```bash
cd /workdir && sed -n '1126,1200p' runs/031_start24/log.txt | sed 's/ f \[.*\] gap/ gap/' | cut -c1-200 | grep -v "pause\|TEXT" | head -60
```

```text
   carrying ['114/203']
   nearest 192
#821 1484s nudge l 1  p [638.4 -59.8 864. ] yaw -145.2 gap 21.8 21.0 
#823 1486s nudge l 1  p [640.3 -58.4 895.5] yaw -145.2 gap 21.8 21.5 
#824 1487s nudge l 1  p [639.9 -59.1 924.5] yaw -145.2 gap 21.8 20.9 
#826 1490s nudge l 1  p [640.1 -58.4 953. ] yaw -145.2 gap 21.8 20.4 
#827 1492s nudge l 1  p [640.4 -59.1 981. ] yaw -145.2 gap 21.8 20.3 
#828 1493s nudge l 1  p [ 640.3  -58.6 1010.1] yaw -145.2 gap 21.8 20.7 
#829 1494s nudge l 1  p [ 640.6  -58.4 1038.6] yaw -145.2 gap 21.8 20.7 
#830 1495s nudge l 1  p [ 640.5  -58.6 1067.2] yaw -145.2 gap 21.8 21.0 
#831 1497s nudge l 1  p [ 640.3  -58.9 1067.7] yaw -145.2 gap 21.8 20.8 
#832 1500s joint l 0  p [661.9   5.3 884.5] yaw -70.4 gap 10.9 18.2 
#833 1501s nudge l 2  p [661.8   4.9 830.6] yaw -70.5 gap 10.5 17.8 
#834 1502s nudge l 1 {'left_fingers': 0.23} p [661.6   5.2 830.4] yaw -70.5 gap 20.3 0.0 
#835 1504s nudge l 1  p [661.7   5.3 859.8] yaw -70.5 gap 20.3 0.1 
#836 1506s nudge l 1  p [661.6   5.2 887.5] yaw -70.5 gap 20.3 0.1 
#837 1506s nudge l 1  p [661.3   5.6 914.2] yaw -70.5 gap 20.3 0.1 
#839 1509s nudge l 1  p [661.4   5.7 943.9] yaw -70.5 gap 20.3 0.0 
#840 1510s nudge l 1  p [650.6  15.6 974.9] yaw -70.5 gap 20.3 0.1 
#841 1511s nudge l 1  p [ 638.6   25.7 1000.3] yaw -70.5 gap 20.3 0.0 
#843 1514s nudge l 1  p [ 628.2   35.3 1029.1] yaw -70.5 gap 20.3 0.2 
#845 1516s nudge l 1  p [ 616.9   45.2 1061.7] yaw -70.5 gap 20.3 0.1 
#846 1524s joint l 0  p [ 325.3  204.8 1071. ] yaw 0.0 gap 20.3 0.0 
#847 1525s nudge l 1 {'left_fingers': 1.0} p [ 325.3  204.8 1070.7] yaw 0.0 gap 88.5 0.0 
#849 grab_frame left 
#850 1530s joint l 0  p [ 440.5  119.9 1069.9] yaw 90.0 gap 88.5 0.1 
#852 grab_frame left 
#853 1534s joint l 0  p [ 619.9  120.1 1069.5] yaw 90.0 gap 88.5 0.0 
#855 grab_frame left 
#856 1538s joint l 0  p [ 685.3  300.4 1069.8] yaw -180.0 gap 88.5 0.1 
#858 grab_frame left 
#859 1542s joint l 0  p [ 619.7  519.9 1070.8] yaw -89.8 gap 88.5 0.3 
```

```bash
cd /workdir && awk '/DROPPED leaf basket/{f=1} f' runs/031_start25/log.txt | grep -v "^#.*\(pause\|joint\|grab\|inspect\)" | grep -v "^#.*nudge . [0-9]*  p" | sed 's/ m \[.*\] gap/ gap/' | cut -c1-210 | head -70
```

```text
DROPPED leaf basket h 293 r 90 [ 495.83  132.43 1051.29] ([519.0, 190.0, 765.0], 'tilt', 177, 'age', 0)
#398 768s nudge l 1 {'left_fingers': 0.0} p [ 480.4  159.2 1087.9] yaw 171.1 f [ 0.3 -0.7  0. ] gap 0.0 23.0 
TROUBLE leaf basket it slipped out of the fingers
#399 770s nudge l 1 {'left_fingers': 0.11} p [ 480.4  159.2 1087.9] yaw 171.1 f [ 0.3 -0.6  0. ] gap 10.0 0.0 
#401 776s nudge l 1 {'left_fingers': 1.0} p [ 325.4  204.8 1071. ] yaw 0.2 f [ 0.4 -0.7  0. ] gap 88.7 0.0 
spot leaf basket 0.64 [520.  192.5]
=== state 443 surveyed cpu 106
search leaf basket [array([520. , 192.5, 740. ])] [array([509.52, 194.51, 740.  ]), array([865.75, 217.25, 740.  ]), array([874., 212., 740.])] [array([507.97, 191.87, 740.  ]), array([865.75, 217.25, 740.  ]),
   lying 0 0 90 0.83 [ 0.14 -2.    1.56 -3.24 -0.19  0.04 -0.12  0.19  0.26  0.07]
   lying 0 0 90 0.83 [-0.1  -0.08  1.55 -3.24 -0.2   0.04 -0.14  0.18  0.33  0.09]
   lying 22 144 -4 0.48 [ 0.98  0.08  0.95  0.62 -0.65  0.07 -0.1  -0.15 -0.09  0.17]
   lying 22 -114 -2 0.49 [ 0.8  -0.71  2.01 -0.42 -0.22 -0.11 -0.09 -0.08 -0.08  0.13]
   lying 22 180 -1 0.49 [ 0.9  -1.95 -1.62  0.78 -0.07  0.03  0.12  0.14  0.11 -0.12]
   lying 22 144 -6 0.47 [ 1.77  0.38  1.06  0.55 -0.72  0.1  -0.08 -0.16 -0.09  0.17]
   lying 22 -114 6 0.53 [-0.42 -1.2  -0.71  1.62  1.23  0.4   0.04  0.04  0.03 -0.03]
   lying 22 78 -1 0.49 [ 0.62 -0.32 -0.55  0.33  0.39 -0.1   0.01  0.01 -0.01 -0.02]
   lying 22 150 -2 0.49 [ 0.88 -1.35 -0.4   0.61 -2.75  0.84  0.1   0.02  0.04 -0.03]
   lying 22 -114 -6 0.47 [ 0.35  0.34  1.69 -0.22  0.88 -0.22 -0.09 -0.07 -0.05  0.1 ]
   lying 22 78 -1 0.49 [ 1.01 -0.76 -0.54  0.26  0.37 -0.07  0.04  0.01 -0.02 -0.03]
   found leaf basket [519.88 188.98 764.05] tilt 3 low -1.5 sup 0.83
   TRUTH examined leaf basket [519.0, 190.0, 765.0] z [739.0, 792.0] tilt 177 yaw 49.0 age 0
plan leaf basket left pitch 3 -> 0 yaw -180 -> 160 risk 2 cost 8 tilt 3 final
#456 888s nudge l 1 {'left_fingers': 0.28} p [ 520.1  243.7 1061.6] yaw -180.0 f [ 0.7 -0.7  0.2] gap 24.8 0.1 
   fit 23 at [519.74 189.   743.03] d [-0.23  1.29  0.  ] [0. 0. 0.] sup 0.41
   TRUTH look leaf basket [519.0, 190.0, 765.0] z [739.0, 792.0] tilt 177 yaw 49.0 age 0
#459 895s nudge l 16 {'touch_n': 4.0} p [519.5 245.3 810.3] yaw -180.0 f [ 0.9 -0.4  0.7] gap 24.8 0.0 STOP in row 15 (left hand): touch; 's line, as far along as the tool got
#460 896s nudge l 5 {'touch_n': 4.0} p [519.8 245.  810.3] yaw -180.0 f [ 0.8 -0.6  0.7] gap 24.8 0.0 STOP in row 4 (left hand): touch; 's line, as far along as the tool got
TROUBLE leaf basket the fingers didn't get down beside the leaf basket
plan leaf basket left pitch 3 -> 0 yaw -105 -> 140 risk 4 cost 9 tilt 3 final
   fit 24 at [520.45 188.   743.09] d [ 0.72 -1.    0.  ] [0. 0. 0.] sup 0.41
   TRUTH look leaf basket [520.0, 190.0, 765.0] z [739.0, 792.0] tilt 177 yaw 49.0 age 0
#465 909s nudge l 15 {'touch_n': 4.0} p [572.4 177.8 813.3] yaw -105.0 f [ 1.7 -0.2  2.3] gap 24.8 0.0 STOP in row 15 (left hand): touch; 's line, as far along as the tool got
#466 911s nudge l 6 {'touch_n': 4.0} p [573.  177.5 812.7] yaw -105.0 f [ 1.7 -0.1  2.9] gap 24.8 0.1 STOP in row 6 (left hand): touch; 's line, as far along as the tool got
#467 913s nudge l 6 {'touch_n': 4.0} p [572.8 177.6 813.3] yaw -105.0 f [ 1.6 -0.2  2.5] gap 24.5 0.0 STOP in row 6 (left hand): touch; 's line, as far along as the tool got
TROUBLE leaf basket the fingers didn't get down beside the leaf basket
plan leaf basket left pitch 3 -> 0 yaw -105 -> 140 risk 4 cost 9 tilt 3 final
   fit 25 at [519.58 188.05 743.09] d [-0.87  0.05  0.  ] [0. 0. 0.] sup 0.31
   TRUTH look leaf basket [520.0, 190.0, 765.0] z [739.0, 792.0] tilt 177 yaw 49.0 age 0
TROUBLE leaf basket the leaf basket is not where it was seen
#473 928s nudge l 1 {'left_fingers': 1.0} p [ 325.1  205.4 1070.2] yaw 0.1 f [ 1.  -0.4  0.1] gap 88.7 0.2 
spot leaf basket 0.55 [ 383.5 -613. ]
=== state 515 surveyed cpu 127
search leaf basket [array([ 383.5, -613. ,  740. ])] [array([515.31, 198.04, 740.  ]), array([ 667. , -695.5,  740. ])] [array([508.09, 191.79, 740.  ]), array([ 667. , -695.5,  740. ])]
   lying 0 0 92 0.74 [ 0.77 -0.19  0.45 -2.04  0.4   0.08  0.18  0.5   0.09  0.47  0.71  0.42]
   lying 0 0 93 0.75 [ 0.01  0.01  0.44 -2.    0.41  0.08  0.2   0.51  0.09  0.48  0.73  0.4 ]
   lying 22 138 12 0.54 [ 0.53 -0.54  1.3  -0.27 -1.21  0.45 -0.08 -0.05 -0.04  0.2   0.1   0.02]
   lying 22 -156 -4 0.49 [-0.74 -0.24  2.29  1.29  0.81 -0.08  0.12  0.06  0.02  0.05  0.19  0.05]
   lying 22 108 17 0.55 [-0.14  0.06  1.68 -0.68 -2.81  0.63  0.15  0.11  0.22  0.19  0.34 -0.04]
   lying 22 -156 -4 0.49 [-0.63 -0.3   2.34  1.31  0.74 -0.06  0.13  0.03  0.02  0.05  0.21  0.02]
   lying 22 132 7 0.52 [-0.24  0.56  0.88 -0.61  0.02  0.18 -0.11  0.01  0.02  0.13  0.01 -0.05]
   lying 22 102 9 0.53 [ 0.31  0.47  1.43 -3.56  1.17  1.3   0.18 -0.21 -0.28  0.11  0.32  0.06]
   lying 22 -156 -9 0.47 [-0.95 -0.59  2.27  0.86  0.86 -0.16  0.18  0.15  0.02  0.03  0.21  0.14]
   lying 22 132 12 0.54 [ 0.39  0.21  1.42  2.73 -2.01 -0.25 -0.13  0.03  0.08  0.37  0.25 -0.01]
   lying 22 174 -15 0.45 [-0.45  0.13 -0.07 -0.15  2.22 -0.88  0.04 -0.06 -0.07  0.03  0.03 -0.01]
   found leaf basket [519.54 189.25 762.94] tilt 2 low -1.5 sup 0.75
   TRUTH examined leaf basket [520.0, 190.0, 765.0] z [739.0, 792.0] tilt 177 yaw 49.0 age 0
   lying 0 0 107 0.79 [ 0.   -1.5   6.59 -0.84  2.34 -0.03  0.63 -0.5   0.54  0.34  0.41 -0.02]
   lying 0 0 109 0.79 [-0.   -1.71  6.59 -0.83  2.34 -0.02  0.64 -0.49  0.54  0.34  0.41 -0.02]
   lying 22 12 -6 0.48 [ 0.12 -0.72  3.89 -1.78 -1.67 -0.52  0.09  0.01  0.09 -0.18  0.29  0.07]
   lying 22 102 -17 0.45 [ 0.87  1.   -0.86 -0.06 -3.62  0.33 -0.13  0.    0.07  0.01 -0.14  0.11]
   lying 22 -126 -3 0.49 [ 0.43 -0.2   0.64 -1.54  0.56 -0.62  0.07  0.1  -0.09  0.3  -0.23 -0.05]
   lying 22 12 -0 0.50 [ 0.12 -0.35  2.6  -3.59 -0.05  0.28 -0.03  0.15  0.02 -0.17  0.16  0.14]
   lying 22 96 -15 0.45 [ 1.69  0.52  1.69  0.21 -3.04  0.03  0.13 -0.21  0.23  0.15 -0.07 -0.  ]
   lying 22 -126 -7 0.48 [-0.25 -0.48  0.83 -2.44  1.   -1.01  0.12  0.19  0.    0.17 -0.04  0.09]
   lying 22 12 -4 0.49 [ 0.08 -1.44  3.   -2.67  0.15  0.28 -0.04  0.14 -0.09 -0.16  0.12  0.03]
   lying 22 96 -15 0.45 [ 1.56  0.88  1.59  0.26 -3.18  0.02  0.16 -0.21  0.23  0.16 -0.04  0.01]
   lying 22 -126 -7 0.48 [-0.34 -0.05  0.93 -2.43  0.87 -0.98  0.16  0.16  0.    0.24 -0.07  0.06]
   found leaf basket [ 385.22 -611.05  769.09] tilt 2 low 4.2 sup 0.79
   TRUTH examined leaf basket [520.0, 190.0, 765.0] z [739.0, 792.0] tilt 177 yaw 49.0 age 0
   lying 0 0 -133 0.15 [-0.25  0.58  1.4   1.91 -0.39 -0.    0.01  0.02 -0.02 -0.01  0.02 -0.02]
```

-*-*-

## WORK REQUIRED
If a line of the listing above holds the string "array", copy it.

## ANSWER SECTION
search leaf basket [array([520. , 192.5, 740. ])] [array([509.52, 194.51, 740.  ]), array([865.75, 217.25, 740.  ]), array([874., 212., 740.])] [array([507.97, 191.87, 740.  ]), array([865.75, 217.25, 740.  ]),
search leaf basket [array([ 383.5, -613. ,  740. ])] [array([515.31, 198.04, 740.  ]), array([ 667. , -695.5,  740. ])] [array([508.09, 191.79, 740.  ]), array([ 667. , -695.5,  740. ])]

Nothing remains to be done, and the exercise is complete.